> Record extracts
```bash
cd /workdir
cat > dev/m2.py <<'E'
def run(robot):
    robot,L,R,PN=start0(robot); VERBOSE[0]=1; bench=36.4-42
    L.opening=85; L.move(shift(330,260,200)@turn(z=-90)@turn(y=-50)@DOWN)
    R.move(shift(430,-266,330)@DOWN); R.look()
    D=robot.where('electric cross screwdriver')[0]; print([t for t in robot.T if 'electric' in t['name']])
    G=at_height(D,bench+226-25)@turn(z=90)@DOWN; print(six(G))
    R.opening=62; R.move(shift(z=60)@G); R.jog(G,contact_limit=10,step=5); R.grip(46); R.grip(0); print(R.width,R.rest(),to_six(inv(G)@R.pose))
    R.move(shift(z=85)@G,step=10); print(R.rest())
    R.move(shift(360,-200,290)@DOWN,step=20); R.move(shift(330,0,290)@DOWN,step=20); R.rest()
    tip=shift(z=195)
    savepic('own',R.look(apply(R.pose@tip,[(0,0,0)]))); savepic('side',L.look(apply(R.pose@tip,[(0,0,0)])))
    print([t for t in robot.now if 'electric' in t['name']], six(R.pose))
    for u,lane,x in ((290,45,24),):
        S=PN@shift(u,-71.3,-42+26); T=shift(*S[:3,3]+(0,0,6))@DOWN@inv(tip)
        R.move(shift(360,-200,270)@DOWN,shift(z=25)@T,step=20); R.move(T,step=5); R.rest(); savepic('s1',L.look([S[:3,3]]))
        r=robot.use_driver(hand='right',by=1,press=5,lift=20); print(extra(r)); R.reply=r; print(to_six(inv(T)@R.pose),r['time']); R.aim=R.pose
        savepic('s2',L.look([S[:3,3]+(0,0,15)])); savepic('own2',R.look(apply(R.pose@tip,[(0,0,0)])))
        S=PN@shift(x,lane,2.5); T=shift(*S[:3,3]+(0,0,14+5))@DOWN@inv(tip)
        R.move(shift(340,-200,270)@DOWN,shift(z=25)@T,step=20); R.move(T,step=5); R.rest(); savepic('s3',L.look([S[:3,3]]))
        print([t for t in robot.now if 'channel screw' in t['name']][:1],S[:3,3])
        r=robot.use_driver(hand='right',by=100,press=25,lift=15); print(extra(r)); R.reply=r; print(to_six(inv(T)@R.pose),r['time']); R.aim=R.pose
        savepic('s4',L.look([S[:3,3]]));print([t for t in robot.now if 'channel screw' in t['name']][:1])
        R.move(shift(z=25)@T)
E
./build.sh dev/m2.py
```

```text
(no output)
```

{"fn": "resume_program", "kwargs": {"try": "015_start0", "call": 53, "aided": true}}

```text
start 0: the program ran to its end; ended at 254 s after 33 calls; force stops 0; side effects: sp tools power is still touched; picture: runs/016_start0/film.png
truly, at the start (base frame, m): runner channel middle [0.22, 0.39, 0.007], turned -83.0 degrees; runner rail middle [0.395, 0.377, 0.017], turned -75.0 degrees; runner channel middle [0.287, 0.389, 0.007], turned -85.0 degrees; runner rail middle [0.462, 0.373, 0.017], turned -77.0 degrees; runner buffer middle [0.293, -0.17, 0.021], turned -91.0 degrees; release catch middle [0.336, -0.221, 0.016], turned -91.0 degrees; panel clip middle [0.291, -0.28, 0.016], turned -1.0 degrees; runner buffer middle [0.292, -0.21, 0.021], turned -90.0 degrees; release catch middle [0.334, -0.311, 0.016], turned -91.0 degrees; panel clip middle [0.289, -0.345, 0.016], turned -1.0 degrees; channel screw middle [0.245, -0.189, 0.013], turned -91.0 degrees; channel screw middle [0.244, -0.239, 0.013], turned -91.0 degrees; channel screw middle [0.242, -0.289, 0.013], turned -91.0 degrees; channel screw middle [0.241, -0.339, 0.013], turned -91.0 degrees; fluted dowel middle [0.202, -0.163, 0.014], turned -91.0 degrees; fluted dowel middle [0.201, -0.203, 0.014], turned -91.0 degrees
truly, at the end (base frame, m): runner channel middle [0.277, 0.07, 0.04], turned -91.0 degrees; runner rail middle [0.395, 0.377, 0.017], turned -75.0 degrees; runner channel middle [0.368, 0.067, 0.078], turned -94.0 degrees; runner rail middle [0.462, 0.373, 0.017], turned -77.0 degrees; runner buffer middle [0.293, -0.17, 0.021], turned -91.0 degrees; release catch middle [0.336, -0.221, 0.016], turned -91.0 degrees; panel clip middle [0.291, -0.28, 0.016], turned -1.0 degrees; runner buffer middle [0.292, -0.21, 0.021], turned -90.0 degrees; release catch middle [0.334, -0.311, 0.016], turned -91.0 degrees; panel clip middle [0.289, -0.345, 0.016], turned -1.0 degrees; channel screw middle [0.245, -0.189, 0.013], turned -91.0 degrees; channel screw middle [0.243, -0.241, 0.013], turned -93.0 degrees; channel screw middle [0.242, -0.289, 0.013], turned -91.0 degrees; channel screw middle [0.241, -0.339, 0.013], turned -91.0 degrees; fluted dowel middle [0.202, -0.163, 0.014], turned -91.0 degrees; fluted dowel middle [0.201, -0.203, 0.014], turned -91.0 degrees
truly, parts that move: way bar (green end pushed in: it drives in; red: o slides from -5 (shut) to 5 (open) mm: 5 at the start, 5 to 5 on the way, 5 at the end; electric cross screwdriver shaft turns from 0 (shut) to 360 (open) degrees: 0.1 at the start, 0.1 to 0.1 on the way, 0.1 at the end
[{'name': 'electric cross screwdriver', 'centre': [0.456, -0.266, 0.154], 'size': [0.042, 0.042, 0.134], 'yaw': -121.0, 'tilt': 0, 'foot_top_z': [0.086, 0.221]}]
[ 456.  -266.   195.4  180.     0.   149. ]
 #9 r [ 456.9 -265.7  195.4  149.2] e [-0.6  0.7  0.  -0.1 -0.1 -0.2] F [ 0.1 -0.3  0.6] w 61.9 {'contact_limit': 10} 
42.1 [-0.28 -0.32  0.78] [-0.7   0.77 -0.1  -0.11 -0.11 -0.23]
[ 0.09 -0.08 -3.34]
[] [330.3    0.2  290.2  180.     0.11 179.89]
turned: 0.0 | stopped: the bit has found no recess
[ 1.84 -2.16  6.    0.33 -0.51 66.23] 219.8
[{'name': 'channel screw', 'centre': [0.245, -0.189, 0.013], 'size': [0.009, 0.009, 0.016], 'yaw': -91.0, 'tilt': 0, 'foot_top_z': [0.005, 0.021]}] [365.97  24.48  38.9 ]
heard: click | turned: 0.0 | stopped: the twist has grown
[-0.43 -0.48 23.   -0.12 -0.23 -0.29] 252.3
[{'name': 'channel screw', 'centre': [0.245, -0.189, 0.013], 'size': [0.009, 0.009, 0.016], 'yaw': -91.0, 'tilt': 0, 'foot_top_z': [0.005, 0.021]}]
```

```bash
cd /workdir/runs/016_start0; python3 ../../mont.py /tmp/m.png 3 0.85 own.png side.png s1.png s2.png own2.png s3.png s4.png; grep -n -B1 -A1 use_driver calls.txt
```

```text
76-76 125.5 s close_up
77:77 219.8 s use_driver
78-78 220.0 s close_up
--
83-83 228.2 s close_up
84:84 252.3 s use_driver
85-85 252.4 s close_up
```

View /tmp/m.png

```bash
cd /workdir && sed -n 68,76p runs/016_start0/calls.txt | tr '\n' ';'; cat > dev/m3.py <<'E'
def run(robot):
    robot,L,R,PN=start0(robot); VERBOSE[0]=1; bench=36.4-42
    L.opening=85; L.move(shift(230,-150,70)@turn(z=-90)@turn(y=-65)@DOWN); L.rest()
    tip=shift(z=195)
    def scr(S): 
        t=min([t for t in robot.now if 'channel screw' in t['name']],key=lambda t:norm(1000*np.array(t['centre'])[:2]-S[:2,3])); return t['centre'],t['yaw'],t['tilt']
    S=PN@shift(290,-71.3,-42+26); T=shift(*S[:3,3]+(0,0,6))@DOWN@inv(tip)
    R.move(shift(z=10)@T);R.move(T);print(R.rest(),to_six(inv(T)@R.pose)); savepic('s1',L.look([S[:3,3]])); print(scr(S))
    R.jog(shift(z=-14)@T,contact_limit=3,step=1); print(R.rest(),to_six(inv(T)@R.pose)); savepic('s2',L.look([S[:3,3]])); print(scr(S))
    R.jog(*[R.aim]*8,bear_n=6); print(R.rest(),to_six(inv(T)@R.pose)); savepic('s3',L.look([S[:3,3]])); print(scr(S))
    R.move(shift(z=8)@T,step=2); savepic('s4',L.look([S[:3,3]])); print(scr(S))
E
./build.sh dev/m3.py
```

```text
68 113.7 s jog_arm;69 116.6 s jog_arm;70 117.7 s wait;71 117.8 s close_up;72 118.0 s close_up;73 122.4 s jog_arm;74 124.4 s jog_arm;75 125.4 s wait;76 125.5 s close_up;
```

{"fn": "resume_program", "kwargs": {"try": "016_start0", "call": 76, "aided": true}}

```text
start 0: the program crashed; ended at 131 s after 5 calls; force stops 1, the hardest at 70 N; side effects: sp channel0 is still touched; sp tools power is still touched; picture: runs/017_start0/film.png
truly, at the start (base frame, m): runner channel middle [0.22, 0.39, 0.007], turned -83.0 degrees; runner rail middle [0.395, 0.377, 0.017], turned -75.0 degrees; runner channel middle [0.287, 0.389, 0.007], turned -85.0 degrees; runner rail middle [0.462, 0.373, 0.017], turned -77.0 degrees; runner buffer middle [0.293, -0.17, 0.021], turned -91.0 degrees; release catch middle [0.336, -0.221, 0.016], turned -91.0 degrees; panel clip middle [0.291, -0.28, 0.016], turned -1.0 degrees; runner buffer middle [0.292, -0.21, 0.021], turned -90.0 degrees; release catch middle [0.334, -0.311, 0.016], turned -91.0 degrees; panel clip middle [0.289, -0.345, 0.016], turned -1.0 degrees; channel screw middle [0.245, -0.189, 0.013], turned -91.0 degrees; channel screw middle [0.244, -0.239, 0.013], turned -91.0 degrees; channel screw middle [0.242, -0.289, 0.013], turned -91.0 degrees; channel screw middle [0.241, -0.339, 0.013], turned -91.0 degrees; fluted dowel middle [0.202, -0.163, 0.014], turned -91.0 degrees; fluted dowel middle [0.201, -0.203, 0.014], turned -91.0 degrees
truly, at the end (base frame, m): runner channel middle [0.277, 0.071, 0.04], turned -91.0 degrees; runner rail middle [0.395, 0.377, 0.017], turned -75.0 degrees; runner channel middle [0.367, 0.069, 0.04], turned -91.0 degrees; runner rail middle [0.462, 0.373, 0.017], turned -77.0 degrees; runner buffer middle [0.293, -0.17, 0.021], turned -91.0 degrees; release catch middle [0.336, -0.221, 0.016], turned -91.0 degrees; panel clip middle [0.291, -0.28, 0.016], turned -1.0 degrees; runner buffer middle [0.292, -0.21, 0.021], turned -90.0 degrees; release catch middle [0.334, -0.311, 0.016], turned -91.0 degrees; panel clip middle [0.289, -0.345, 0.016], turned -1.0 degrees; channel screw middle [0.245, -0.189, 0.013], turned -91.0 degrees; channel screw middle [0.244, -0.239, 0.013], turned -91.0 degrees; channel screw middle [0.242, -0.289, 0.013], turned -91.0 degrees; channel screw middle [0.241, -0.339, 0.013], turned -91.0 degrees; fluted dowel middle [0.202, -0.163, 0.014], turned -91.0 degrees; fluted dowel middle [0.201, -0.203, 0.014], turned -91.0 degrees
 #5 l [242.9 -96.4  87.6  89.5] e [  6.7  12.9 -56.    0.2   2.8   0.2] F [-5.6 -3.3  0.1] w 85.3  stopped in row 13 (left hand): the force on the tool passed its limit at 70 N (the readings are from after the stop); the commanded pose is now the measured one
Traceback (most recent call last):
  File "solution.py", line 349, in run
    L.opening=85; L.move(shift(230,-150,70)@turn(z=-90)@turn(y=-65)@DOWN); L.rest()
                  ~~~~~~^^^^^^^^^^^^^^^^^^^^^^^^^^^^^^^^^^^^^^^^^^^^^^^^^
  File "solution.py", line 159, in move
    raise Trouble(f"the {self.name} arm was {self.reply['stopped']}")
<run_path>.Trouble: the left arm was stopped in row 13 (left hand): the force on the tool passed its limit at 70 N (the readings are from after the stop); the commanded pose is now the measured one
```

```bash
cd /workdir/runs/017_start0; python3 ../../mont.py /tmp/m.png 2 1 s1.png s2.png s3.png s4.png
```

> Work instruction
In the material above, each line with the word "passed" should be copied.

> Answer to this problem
 #5 l [242.9 -96.4  87.6  89.5] e [  6.7  12.9 -56.    0.2   2.8   0.2] F [-5.6 -3.3  0.1] w 85.3  stopped in row 13 (left hand): the force on the tool passed its limit at 70 N (the readings are from after the stop); the commanded pose is now the measured one
<run_path>.Trouble: the left arm was stopped in row 13 (left hand): the force on the tool passed its limit at 70 N (the readings are from after the stop); the commanded pose is now the measured one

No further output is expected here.